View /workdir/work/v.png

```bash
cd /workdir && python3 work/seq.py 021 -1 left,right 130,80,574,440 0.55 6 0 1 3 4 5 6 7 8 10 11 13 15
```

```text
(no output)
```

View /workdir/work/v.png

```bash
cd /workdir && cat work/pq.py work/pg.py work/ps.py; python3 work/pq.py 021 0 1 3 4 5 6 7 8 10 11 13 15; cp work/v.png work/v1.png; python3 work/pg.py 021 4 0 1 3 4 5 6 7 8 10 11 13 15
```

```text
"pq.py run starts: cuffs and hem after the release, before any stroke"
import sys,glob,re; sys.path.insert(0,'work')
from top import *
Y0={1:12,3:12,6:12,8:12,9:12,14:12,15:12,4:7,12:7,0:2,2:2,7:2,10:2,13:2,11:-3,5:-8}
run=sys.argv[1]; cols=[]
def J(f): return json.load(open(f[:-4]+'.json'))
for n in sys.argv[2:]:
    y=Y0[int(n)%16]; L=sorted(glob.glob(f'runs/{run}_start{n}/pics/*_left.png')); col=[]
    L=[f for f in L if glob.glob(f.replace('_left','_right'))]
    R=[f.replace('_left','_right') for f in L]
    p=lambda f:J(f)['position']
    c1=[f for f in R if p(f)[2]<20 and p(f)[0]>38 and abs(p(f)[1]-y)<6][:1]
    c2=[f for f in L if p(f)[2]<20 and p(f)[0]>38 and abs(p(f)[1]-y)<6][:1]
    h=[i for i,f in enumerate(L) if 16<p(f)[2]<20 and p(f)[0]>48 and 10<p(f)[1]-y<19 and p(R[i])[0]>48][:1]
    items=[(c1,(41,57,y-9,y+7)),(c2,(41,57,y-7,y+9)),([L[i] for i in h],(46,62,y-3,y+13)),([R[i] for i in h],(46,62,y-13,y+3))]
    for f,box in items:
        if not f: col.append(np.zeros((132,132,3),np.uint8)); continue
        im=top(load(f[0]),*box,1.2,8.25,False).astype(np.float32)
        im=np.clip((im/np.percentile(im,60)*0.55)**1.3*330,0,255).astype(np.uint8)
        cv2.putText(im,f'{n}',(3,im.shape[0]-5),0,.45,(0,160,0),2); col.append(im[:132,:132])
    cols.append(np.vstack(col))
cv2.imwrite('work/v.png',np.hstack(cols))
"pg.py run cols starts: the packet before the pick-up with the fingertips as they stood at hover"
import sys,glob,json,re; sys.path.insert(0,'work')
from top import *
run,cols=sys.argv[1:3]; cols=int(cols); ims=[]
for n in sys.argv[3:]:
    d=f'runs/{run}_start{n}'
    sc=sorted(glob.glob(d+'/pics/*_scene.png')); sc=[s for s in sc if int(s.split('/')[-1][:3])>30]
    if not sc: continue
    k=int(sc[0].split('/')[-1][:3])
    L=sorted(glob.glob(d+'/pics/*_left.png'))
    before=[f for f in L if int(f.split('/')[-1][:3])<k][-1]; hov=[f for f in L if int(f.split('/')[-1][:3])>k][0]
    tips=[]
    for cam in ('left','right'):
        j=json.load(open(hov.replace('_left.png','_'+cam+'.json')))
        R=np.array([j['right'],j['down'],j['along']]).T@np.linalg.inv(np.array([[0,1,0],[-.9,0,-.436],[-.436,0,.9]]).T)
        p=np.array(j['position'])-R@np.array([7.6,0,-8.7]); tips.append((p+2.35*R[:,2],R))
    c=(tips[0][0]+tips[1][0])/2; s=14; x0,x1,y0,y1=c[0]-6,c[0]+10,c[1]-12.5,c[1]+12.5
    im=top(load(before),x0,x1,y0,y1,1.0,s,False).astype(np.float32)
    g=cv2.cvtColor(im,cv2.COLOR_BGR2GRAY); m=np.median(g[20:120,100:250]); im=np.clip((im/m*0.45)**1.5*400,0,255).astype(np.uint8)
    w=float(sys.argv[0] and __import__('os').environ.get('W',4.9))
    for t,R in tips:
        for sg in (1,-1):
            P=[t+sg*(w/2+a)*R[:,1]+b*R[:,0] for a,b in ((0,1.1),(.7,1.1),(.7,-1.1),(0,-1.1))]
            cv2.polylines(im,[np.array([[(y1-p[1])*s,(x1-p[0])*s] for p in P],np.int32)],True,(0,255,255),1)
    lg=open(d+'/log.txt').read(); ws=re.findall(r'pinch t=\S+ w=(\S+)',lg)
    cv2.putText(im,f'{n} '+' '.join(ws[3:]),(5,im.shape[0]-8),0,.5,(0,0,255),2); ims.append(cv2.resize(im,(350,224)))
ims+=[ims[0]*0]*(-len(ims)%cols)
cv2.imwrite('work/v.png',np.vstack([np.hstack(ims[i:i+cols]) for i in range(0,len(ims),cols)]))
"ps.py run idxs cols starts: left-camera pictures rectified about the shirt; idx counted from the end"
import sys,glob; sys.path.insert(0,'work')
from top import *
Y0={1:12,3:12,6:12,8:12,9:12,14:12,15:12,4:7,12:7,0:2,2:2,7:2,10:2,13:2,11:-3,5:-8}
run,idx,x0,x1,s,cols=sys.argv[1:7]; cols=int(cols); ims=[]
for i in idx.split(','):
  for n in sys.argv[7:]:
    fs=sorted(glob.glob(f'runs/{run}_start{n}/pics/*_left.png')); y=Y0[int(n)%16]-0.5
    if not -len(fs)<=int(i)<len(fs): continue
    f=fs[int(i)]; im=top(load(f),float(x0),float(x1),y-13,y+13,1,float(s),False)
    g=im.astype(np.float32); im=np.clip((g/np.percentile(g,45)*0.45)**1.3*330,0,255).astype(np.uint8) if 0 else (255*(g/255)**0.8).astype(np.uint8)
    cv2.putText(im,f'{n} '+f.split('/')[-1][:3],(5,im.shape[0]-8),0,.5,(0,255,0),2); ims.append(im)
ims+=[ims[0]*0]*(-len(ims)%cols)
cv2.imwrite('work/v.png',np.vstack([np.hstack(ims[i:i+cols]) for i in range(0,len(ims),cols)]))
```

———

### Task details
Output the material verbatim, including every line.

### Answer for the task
View /workdir/work/v.png

```bash
cd /workdir && python3 work/seq.py 021 -1 left,right 130,80,574,440 0.55 6 0 1 3 4 5 6 7 8 10 11 13 15
```

```text
(no output)
```

View /workdir/work/v.png

```bash
cd /workdir && cat work/pq.py work/pg.py work/ps.py; python3 work/pq.py 021 0 1 3 4 5 6 7 8 10 11 13 15; cp work/v.png work/v1.png; python3 work/pg.py 021 4 0 1 3 4 5 6 7 8 10 11 13 15
```

```text
"pq.py run starts: cuffs and hem after the release, before any stroke"
import sys,glob,re; sys.path.insert(0,'work')
from top import *
Y0={1:12,3:12,6:12,8:12,9:12,14:12,15:12,4:7,12:7,0:2,2:2,7:2,10:2,13:2,11:-3,5:-8}
run=sys.argv[1]; cols=[]
def J(f): return json.load(open(f[:-4]+'.json'))
for n in sys.argv[2:]:
    y=Y0[int(n)%16]; L=sorted(glob.glob(f'runs/{run}_start{n}/pics/*_left.png')); col=[]
    L=[f for f in L if glob.glob(f.replace('_left','_right'))]
    R=[f.replace('_left','_right') for f in L]
    p=lambda f:J(f)['position']
    c1=[f for f in R if p(f)[2]<20 and p(f)[0]>38 and abs(p(f)[1]-y)<6][:1]
    c2=[f for f in L if p(f)[2]<20 and p(f)[0]>38 and abs(p(f)[1]-y)<6][:1]
    h=[i for i,f in enumerate(L) if 16<p(f)[2]<20 and p(f)[0]>48 and 10<p(f)[1]-y<19 and p(R[i])[0]>48][:1]
    items=[(c1,(41,57,y-9,y+7)),(c2,(41,57,y-7,y+9)),([L[i] for i in h],(46,62,y-3,y+13)),([R[i] for i in h],(46,62,y-13,y+3))]
    for f,box in items:
        if not f: col.append(np.zeros((132,132,3),np.uint8)); continue
        im=top(load(f[0]),*box,1.2,8.25,False).astype(np.float32)
        im=np.clip((im/np.percentile(im,60)*0.55)**1.3*330,0,255).astype(np.uint8)
        cv2.putText(im,f'{n}',(3,im.shape[0]-5),0,.45,(0,160,0),2); col.append(im[:132,:132])
    cols.append(np.vstack(col))
cv2.imwrite('work/v.png',np.hstack(cols))
"pg.py run cols starts: the packet before the pick-up with the fingertips as they stood at hover"
import sys,glob,json,re; sys.path.insert(0,'work')
from top import *
run,cols=sys.argv[1:3]; cols=int(cols); ims=[]
for n in sys.argv[3:]:
    d=f'runs/{run}_start{n}'
    sc=sorted(glob.glob(d+'/pics/*_scene.png')); sc=[s for s in sc if int(s.split('/')[-1][:3])>30]
    if not sc: continue
    k=int(sc[0].split('/')[-1][:3])
    L=sorted(glob.glob(d+'/pics/*_left.png'))
    before=[f for f in L if int(f.split('/')[-1][:3])<k][-1]; hov=[f for f in L if int(f.split('/')[-1][:3])>k][0]
    tips=[]
    for cam in ('left','right'):
        j=json.load(open(hov.replace('_left.png','_'+cam+'.json')))
        R=np.array([j['right'],j['down'],j['along']]).T@np.linalg.inv(np.array([[0,1,0],[-.9,0,-.436],[-.436,0,.9]]).T)
        p=np.array(j['position'])-R@np.array([7.6,0,-8.7]); tips.append((p+2.35*R[:,2],R))
    c=(tips[0][0]+tips[1][0])/2; s=14; x0,x1,y0,y1=c[0]-6,c[0]+10,c[1]-12.5,c[1]+12.5
    im=top(load(before),x0,x1,y0,y1,1.0,s,False).astype(np.float32)
    g=cv2.cvtColor(im,cv2.COLOR_BGR2GRAY); m=np.median(g[20:120,100:250]); im=np.clip((im/m*0.45)**1.5*400,0,255).astype(np.uint8)
    w=float(sys.argv[0] and __import__('os').environ.get('W',4.9))
    for t,R in tips:
        for sg in (1,-1):
            P=[t+sg*(w/2+a)*R[:,1]+b*R[:,0] for a,b in ((0,1.1),(.7,1.1),(.7,-1.1),(0,-1.1))]
            cv2.polylines(im,[np.array([[(y1-p[1])*s,(x1-p[0])*s] for p in P],np.int32)],True,(0,255,255),1)
    lg=open(d+'/log.txt').read(); ws=re.findall(r'pinch t=\S+ w=(\S+)',lg)
    cv2.putText(im,f'{n} '+' '.join(ws[3:]),(5,im.shape[0]-8),0,.5,(0,0,255),2); ims.append(cv2.resize(im,(350,224)))
ims+=[ims[0]*0]*(-len(ims)%cols)
cv2.imwrite('work/v.png',np.vstack([np.hstack(ims[i:i+cols]) for i in range(0,len(ims),cols)]))
"ps.py run idxs cols starts: left-camera pictures rectified about the shirt; idx counted from the end"
import sys,glob; sys.path.insert(0,'work')
from top import *
Y0={1:12,3:12,6:12,8:12,9:12,14:12,15:12,4:7,12:7,0:2,2:2,7:2,10:2,13:2,11:-3,5:-8}
run,idx,x0,x1,s,cols=sys.argv[1:7]; cols=int(cols); ims=[]
for i in idx.split(','):
  for n in sys.argv[7:]:
    fs=sorted(glob.glob(f'runs/{run}_start{n}/pics/*_left.png')); y=Y0[int(n)%16]-0.5
    if not -len(fs)<=int(i)<len(fs): continue
    f=fs[int(i)]; im=top(load(f),float(x0),float(x1),y-13,y+13,1,float(s),False)
    g=im.astype(np.float32); im=np.clip((g/np.percentile(g,45)*0.45)**1.3*330,0,255).astype(np.uint8) if 0 else (255*(g/255)**0.8).astype(np.uint8)
    cv2.putText(im,f'{n} '+f.split('/')[-1][:3],(5,im.shape[0]-8),0,.5,(0,255,0),2); ims.append(im)
ims+=[ims[0]*0]*(-len(ims)%cols)
cv2.imwrite('work/v.png',np.vstack([np.hstack(ims[i:i+cols]) for i in range(0,len(ims),cols)]))
```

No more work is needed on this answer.